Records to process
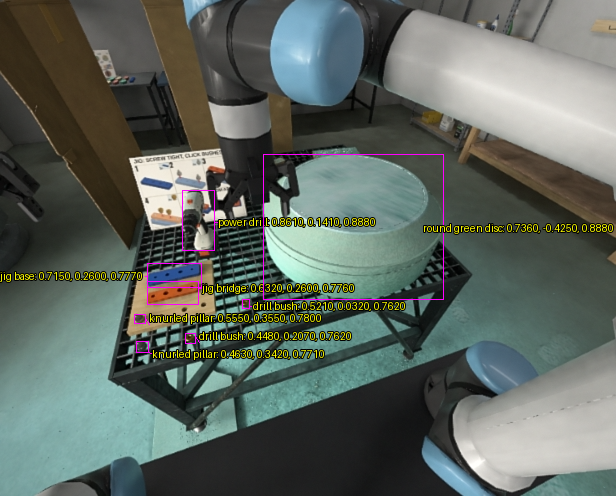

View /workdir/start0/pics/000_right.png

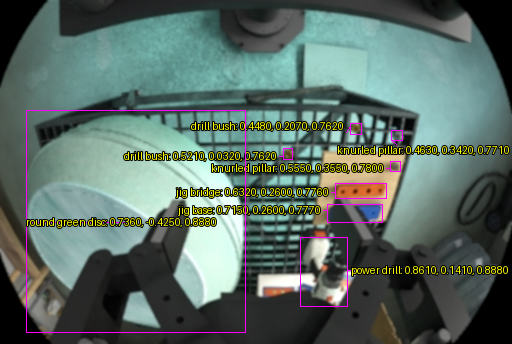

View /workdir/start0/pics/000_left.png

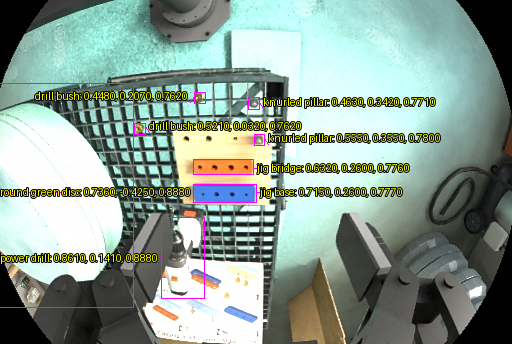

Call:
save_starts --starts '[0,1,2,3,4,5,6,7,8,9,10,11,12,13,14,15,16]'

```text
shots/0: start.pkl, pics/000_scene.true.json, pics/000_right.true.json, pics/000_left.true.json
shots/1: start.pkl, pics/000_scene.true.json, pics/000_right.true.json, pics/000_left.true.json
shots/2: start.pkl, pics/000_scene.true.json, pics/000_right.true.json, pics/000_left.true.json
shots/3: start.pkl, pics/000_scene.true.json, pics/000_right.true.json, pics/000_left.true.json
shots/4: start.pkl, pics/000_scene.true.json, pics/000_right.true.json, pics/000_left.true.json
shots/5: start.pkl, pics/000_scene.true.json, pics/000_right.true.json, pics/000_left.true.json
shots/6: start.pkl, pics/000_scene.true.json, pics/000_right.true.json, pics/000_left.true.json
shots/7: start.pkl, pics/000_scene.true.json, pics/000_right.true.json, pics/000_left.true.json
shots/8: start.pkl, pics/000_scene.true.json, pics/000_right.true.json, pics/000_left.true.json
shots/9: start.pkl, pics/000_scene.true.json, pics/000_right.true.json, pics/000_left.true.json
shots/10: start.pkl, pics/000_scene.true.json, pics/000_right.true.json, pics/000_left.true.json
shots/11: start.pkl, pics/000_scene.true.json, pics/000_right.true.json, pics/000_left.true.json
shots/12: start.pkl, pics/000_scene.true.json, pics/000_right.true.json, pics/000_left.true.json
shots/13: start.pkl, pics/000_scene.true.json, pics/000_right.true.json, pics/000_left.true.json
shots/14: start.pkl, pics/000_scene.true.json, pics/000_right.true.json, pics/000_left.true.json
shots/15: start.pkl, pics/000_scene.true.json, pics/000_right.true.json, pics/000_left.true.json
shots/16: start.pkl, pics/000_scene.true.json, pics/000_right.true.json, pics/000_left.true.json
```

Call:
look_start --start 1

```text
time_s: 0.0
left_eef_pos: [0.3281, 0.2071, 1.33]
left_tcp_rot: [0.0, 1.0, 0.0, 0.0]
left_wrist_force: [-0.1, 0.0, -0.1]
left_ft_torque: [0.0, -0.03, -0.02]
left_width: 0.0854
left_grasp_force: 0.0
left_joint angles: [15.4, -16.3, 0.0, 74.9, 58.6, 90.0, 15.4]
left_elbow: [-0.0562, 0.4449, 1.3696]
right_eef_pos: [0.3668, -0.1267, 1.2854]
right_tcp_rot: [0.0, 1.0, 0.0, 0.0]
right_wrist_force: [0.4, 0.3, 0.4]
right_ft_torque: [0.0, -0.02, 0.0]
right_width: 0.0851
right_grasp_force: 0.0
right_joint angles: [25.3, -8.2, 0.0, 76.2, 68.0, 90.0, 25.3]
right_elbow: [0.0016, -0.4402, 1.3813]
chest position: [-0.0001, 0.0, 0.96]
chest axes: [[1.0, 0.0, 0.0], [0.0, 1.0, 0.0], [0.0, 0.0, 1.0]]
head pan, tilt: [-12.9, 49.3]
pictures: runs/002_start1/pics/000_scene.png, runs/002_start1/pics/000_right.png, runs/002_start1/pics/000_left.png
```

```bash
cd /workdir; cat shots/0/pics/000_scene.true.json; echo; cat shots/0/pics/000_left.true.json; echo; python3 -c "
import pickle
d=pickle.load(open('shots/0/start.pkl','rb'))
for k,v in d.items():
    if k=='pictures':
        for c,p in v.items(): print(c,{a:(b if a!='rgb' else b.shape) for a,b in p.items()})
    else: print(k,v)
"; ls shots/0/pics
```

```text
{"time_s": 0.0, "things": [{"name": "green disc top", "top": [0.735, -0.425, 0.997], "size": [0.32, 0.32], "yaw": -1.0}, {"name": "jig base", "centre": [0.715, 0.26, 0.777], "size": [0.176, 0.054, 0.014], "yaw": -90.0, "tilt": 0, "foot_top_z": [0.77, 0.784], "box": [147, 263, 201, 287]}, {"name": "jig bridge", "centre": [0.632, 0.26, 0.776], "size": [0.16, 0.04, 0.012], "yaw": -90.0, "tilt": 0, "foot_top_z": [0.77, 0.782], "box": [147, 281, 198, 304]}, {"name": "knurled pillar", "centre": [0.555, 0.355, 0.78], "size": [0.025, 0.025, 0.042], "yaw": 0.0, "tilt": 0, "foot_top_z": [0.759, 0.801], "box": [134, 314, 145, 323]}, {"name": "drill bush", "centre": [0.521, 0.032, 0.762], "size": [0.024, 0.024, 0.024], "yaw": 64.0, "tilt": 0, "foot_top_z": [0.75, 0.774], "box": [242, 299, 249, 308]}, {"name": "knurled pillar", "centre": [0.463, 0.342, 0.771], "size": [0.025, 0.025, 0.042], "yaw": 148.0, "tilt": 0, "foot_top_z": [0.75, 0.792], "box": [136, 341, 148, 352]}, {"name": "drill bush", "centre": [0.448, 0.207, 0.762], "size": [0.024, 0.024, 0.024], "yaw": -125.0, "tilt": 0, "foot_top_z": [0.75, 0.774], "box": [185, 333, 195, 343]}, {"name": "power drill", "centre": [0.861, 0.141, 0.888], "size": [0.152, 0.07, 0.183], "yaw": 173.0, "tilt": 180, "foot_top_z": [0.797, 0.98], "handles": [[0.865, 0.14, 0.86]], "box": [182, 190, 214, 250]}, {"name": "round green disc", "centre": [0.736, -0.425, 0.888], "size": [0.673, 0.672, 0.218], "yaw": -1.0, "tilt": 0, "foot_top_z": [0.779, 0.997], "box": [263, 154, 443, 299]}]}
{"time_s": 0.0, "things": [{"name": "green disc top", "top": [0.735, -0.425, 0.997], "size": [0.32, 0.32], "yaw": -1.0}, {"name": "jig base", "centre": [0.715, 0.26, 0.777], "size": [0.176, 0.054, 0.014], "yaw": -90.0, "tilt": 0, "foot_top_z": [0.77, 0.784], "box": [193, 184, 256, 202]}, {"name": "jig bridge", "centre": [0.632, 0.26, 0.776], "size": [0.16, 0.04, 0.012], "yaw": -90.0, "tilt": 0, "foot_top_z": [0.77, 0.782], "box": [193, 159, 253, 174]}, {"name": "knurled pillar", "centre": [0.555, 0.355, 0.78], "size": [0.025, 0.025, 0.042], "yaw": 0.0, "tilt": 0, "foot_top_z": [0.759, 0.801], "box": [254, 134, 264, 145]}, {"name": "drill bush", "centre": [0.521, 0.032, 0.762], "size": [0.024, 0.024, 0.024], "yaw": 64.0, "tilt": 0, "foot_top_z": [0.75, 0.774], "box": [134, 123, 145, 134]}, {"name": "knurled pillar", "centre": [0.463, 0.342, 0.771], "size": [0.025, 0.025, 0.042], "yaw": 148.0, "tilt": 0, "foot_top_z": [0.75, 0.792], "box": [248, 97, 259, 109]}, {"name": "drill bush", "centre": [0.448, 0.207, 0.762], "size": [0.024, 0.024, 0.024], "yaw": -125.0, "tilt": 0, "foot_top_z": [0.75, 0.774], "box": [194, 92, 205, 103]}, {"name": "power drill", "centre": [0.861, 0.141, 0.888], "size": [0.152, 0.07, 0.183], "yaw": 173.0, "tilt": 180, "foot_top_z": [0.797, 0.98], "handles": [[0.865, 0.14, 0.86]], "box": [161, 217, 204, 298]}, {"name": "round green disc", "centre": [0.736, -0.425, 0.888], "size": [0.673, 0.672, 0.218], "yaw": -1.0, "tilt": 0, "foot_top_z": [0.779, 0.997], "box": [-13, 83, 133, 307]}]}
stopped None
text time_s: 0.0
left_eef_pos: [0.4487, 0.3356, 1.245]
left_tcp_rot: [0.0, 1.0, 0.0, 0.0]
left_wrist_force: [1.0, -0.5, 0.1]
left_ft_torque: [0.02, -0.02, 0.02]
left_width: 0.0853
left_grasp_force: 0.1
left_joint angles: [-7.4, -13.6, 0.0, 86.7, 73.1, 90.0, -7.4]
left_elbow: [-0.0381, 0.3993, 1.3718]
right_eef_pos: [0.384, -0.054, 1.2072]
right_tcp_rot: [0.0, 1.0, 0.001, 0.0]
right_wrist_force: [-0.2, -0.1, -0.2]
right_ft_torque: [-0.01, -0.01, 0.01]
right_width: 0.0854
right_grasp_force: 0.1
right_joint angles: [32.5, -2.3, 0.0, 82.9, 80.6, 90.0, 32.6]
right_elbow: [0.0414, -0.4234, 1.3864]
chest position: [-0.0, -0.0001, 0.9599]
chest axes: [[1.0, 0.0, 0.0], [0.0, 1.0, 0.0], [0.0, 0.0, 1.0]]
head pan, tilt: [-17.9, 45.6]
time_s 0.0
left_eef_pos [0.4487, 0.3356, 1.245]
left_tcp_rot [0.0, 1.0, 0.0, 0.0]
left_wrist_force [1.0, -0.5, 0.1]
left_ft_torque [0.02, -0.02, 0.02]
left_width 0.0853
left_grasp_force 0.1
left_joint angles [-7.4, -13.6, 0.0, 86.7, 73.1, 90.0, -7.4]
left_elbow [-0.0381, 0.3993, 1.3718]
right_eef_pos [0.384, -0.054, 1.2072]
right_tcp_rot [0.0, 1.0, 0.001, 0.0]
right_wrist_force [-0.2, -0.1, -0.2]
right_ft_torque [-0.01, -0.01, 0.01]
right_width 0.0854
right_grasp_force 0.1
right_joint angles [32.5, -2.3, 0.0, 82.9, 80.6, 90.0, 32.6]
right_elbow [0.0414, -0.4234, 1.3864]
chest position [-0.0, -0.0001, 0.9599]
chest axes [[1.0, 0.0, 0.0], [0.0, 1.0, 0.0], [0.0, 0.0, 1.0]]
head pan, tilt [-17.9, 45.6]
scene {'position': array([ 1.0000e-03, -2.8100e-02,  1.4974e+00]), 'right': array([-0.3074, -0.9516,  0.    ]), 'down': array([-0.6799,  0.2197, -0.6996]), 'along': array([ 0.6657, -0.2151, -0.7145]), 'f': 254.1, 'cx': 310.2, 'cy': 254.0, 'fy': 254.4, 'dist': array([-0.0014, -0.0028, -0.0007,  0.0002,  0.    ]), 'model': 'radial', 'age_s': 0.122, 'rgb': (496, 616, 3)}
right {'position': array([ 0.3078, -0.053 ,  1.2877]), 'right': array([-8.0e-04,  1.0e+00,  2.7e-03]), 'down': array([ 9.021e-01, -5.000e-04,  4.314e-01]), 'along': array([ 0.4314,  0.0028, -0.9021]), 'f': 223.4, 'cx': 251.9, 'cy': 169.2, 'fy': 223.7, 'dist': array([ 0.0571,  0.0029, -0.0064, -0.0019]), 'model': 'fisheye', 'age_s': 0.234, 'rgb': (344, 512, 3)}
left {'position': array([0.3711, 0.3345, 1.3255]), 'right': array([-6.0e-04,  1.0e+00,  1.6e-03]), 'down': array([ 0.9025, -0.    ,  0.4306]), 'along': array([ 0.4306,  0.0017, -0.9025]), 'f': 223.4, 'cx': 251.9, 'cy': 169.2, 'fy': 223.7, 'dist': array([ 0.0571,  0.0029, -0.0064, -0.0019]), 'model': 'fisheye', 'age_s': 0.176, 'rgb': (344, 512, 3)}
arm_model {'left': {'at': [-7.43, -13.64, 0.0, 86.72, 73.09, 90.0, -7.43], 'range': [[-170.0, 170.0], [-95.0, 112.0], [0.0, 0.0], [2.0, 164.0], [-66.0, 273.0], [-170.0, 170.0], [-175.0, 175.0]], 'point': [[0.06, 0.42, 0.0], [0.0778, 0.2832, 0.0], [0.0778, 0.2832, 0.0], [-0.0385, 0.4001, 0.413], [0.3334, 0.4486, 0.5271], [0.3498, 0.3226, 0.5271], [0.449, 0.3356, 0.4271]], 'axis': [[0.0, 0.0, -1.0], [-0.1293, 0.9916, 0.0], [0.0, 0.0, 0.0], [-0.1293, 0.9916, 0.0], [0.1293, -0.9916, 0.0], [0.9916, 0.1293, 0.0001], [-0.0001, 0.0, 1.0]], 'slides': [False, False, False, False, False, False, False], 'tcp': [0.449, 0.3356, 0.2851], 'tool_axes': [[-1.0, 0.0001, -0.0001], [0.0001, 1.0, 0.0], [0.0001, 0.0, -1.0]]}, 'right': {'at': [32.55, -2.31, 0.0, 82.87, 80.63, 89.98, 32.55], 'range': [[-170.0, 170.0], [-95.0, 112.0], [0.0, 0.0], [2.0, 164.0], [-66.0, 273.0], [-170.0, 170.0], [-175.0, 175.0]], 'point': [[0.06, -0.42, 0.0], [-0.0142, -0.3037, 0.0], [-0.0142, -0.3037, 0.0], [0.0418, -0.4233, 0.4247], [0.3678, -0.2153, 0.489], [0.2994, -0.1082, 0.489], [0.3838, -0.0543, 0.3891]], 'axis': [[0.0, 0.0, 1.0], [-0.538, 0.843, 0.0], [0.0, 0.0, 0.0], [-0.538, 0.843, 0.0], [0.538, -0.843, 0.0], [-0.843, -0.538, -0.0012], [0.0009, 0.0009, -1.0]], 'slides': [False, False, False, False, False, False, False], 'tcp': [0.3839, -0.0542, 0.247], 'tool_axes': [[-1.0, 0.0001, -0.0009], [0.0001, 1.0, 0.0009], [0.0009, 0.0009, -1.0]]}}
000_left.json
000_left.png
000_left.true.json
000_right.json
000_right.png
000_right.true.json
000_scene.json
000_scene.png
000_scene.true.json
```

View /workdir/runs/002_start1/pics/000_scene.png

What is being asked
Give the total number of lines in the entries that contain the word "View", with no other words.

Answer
3